It comes down to focusing on the observable phenomena of the real world. Yes, ideology, preferences, and policymaker “wants” matter, but ultimately the material world is the rock of reality against which the waves of narrative break. In order to predict the policy path of least resistance, investors have to focus on the material constraints to policymaker action, not their ephemeral beliefs and desires.

The 2015 Greek crisis is a classic example. Sure, the Alexis Tsipras / Yanis Varoufakis government may have had preferences for brinkmanship with Europe. They may have even wanted to leave the euro area. But the Greek median voter did not want to leave the euro area. As such, the outcome was clear and downside risk was far lower than the market expected.

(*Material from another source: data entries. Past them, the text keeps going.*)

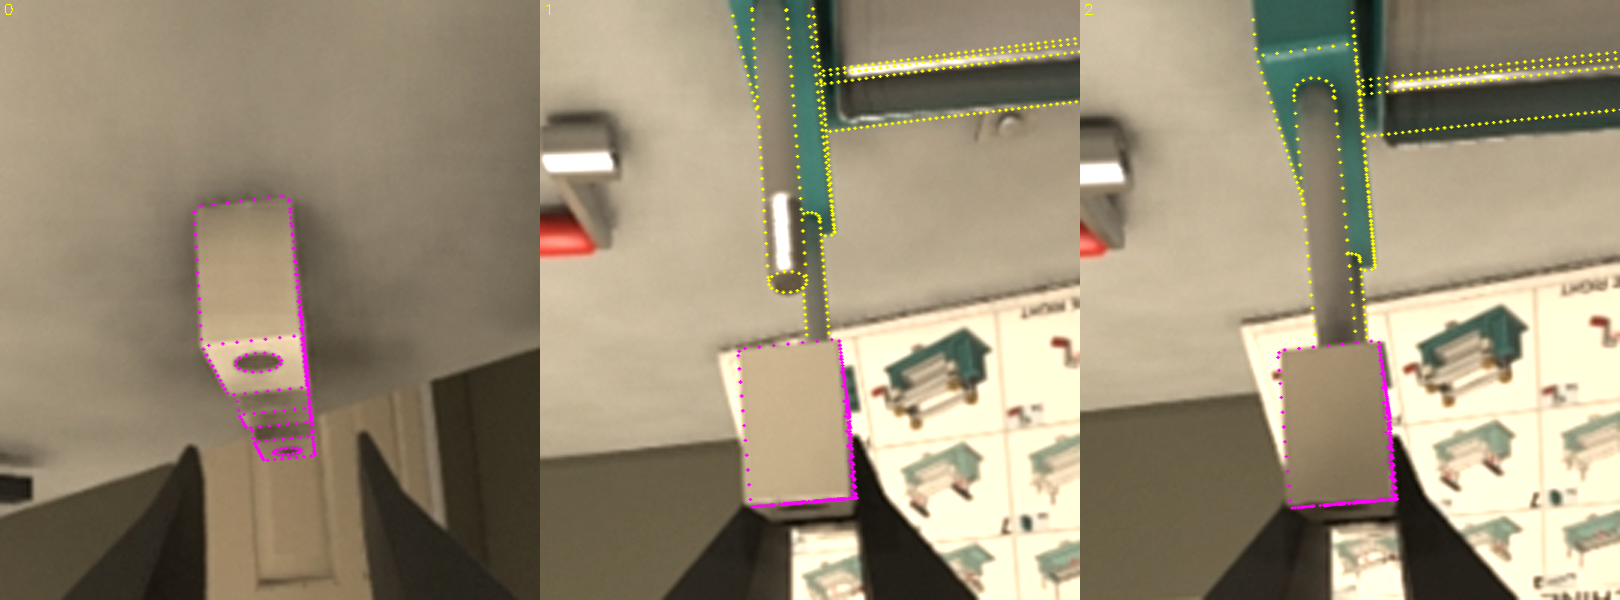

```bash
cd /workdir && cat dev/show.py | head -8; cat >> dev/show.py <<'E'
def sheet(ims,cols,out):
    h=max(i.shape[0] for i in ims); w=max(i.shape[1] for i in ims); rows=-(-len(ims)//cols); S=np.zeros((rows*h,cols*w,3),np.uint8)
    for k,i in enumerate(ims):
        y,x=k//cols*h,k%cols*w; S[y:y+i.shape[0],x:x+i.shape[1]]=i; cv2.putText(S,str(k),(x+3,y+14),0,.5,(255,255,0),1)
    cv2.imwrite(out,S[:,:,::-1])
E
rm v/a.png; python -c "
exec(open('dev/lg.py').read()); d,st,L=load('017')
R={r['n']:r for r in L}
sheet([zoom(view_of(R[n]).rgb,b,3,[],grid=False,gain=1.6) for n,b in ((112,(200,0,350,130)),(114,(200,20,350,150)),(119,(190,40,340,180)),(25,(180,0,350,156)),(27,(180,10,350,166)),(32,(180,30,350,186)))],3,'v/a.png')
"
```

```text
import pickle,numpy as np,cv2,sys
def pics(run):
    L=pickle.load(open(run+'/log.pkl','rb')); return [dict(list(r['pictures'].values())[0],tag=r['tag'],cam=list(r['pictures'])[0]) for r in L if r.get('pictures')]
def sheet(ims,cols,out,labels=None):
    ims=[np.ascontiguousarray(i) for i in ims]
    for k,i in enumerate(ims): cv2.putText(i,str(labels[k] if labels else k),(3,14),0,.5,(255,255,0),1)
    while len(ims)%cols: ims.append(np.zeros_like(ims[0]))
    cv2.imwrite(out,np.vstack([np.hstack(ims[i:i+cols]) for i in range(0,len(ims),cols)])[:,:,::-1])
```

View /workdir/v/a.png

This is not to say that ideology and preferences do not matter. They really do. It is just that they are difficult to operationalize in our profession. If we had all the time in the world and all the resources in the world to make a call, we would use a holistic mosaic approach to forecasting. But we don’t. We are limited in time and resources and therefore must focus on the factor that is the most predictive, most of the time. And that’s the material constraints.

As I repeat often in the book, this gives us the Maxim That Shall Forever Be Bolded: Preferences are optional and subject to constraints, whereas constraints are neither optional nor subject to preferences. So why would we focus on a factor that is subject to a higher-order variable, given our time and resource constraints?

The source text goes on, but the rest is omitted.